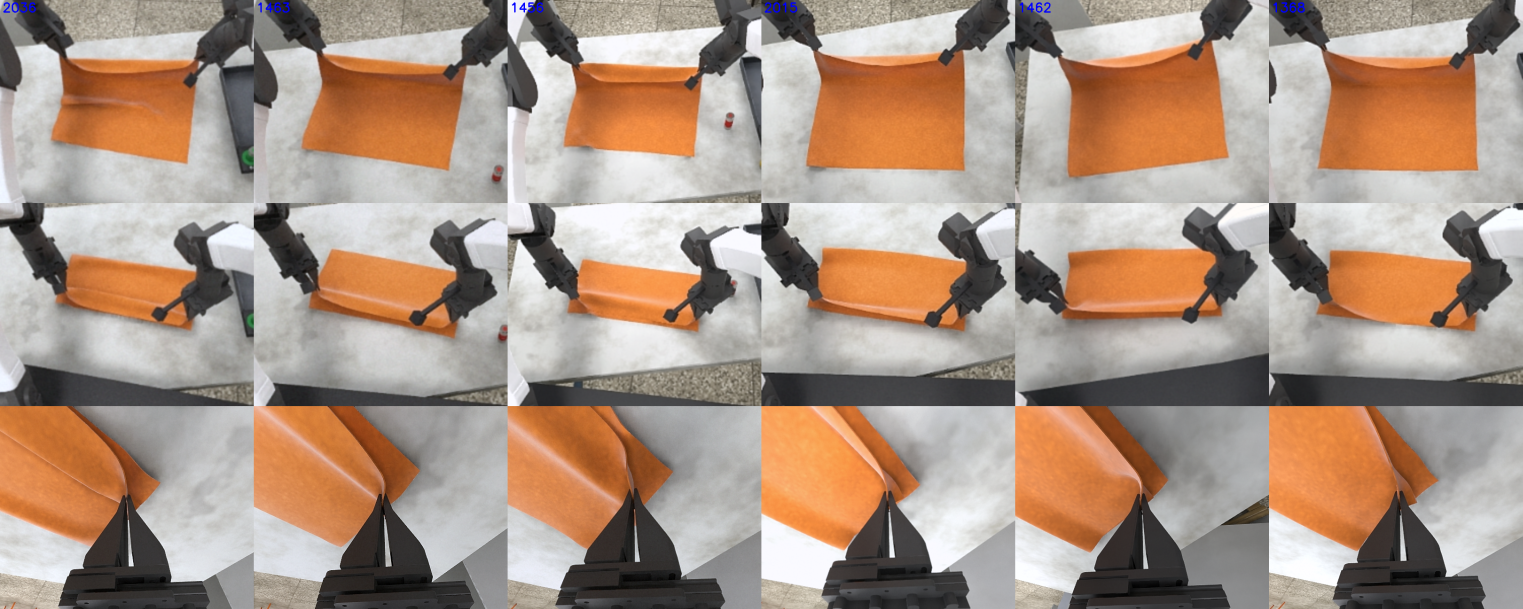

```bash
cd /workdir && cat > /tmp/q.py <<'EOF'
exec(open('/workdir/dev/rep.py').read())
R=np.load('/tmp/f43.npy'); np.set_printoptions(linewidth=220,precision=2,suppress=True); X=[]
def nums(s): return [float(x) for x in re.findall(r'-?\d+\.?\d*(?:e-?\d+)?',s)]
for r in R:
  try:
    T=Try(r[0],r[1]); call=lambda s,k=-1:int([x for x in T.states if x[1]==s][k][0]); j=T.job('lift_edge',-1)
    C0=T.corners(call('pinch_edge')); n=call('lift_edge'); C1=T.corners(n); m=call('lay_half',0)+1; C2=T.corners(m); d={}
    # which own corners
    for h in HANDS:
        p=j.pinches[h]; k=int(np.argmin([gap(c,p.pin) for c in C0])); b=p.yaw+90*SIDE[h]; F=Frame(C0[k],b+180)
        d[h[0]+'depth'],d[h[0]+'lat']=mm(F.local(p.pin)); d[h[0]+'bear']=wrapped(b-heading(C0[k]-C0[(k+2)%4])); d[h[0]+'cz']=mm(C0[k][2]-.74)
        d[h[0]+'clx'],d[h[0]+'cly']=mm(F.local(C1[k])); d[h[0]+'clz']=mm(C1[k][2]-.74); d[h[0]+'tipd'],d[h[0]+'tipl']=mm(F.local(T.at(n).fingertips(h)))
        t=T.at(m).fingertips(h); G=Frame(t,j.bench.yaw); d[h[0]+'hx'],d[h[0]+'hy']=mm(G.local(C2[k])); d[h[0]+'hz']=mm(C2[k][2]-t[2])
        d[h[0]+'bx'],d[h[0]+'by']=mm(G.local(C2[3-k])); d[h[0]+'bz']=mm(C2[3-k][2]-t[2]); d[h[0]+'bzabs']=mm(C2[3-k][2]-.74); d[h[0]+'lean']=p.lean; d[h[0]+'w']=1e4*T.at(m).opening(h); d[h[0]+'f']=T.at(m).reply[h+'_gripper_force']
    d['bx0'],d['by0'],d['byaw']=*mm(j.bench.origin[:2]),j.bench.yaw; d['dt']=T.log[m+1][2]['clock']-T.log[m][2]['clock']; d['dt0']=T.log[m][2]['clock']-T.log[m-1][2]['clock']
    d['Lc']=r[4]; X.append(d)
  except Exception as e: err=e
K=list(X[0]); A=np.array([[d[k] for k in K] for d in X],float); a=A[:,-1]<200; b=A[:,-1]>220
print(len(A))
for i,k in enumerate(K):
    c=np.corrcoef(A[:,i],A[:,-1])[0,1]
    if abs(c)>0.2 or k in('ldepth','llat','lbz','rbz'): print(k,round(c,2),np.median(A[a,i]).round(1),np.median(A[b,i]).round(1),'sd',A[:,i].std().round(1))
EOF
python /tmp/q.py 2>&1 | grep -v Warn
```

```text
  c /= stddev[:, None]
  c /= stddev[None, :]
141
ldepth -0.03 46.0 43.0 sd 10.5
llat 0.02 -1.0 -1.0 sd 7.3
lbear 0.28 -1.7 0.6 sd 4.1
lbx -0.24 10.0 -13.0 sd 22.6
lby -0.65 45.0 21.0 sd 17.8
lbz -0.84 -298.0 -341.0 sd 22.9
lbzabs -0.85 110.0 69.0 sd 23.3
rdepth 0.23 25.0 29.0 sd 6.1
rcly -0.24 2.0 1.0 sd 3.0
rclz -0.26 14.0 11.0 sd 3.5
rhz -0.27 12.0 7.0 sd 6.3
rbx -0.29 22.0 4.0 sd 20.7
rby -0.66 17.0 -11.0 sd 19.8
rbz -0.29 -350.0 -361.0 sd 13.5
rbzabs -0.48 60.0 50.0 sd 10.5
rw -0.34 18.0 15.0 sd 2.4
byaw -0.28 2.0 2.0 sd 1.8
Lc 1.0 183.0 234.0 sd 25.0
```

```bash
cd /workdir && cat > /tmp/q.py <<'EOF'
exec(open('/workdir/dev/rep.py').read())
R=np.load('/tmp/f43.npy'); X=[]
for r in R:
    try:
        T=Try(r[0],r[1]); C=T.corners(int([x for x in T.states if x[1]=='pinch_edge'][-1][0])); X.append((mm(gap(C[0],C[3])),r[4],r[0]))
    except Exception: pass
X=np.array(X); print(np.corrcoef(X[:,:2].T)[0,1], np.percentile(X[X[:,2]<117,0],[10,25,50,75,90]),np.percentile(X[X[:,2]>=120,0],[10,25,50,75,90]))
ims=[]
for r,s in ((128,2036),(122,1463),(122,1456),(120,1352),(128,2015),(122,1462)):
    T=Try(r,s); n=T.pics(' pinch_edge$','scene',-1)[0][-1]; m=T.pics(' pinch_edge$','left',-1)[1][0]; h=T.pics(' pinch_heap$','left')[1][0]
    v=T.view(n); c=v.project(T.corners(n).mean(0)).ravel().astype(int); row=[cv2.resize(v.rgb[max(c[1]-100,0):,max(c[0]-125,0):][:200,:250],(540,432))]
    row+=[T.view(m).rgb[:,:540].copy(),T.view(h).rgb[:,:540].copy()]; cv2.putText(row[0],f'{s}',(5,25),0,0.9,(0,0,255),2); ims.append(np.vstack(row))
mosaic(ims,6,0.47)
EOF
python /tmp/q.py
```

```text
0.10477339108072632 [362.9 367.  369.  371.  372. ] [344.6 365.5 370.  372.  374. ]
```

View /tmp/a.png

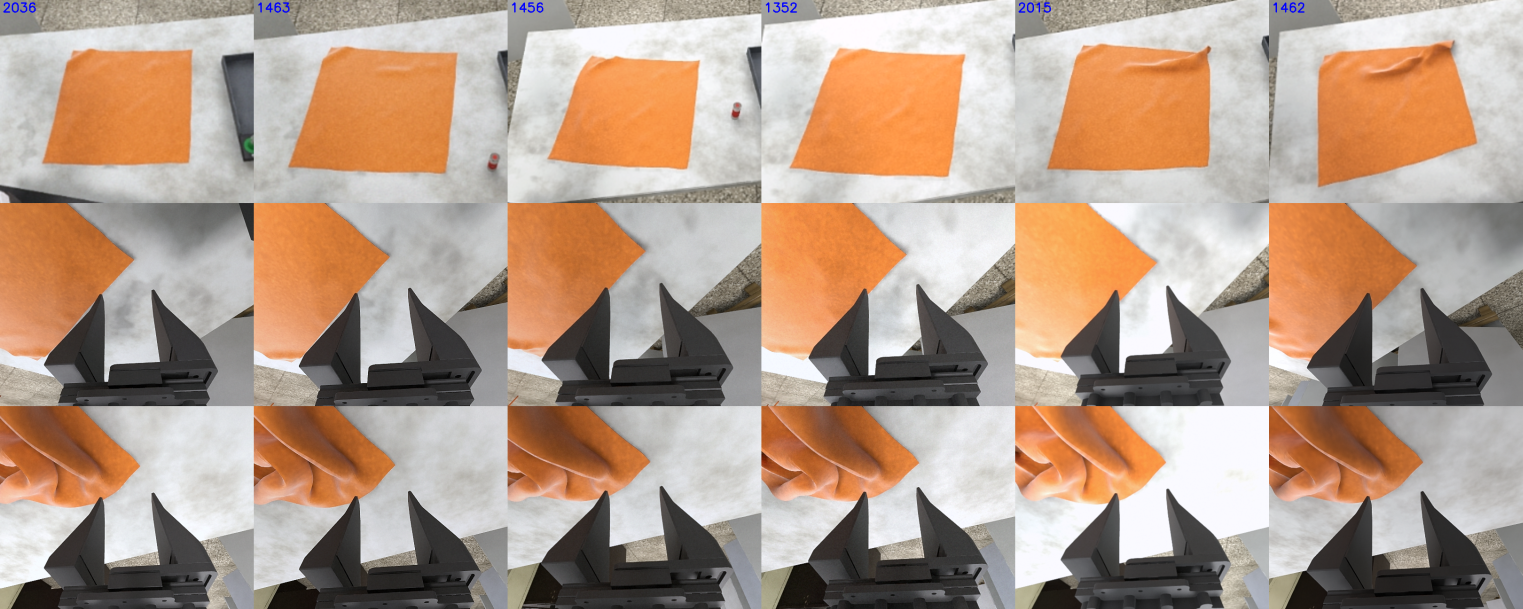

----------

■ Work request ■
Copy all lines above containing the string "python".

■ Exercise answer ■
python /tmp/q.py 2>&1 | grep -v Warn
python /tmp/q.py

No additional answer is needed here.